À la même époque, à l’invitation de son directeur Peter Hall, Brook accepte de rejoindre la Royal Shakespeare Company, à condition de pouvoir se livrer à un travail de recherche sans impératif de présentation publique. Il imagine une structure autonome, intitulée LamdaTheatre, au sein de laquelle s’amorce une importante investigation sur le langage de l’acteur. Aventure de laboratoire qui débouchera sur une présentation célèbre de textes non théâtraux ou de fragments réunis sous l’intitulé « artaudien » Le Théâtre de la cruauté. Dans cet esprit, Brook monte, en 1964, Marat-Sade de Peter Weiss, où il s’attaque à la question des rapports entre politique et folie. Ce spectacle laisse entrevoir l’intérêt qu’il accordera plus tard aux problèmes de la maladie mentale.

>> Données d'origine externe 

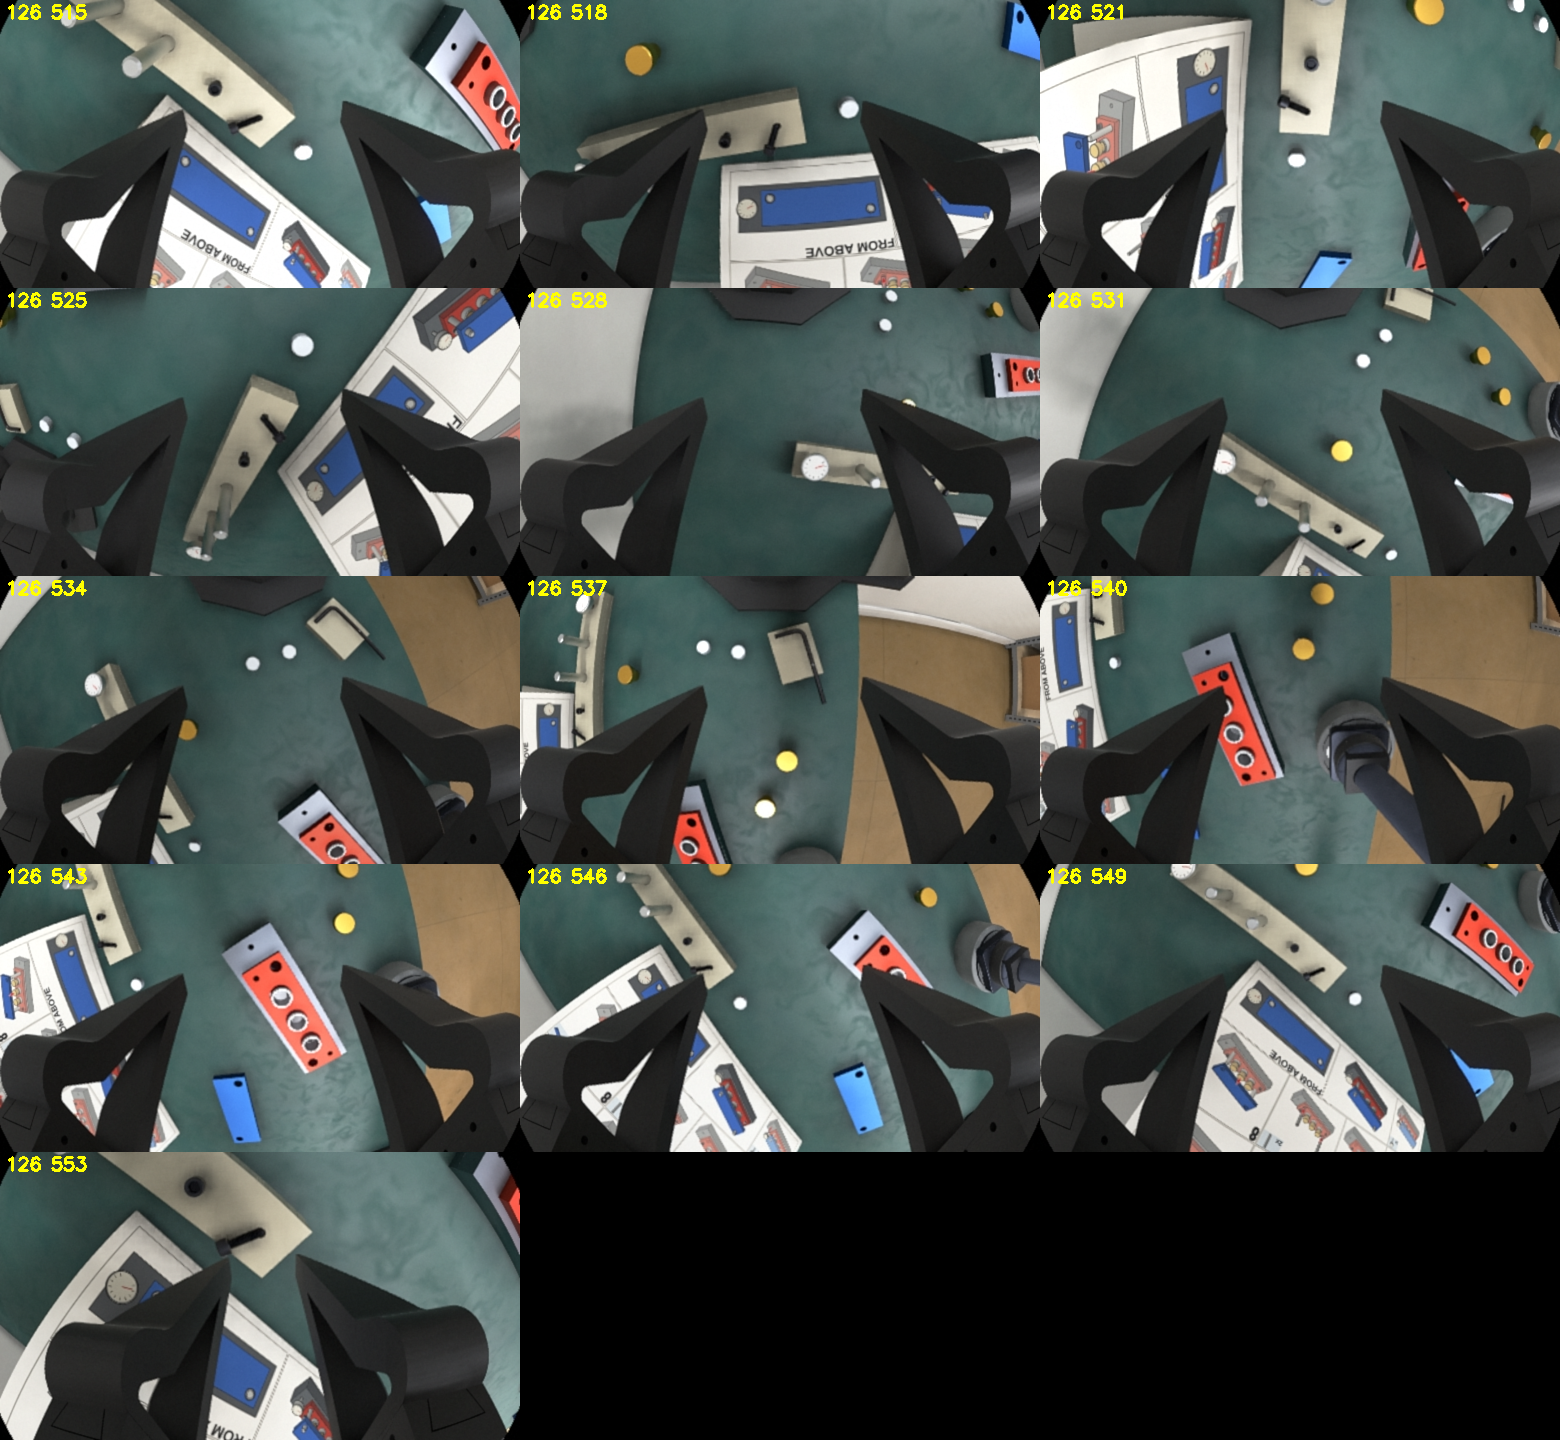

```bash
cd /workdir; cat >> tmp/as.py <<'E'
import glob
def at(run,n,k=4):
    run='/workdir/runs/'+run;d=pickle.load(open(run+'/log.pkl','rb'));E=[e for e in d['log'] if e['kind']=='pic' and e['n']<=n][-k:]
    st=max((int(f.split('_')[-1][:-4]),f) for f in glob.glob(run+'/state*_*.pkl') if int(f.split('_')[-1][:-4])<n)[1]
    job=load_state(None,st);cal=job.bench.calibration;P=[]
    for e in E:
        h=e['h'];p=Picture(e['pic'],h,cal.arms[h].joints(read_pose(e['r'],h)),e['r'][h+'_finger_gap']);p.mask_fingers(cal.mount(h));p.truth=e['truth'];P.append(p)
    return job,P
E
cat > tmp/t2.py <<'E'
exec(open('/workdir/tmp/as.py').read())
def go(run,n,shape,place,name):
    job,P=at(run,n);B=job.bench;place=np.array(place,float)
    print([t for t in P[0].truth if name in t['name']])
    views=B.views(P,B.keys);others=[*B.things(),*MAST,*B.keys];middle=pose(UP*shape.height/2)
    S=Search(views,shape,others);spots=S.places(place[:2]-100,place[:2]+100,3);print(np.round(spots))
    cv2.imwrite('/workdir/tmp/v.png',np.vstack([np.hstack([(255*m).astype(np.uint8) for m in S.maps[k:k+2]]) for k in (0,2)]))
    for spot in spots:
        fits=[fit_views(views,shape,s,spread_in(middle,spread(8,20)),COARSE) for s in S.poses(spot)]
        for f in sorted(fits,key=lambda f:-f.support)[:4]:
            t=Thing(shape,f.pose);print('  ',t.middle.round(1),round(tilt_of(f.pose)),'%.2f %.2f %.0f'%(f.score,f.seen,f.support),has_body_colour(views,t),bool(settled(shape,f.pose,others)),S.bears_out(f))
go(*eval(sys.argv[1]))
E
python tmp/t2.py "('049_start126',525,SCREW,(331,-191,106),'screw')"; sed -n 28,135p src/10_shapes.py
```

Peter Brook, dans ces années d'effervescence, montre un vif intérêt pour le « théâtre documentaire » ; il met en scène, à Paris, Le Vicaire (1963), de Rolf Hochhuth, qui provoque un énorme scandale en dénonçant le silence du Vatican durant la Seconde Guerre mondiale, et organise une lecture de L’Instruction (1965) de Peter Weiss, une évocation des camps de concentration. Dans la même voie, le spectacle US (1966), qui condamne la guerre du Vietnam, est réalisé à partir d’entretiens avec les gens de la rue. Cependant, alors qu’il semble attacher sa réflexion au monde contemporain, à la surprise générale, le metteur en scène propose une pièce ancienne, oubliée, qui n’a probablement jamais été jouée, Œdipus rex (1968) de Sénèque, qu’il traite avec une sobriété tragique, austère et rituelle. En homme de contrastes, Peter Brook confirme ainsi son attrait pour « la voie double ».

Brook réalise deux films à partir de ses spectacles : Marat-Sade (1967) et Le Roi Lear(1971). Puis il publie L’Espace vide (1968), livre organisé en quatre parties – « Le théâtre mortel », « Le théâtre sacré », « Le théâtre brut » et « Le théâtre immédiat » – qui connaîtra un vif retentissement parmi les praticiens du théâtre. Par ailleurs, il subit l’influence du penseur russe Georges Gurdjieff (1866-1949) et son théâtre porte la marque de cet enseignement.

En 1968, à l’invitation de Jean-Louis Barrault, Peter Brook accepte de diriger, dans le cadre du Théâtre des nations, un stage multinational qui, en raison des événements parisiens, s’achèvera à Londres avec Les Exercices de la tempête. La séparation d’avec la Royal Shakespeare Company s’amorce mais, avant de rompre ses liens avec le célèbre théâtre, Brook signe un dernier spectacle, Le Songe d’une nuit d’été (1970). Il lance alors la mode du blanc sur la scène, intègre des numéros d’acrobatie et de prestidigitation empruntés à l’Opéra de Pékin et parvient à montrer l’équivalent physique des exploits magiques accomplis par les personnages surnaturels de la pièce.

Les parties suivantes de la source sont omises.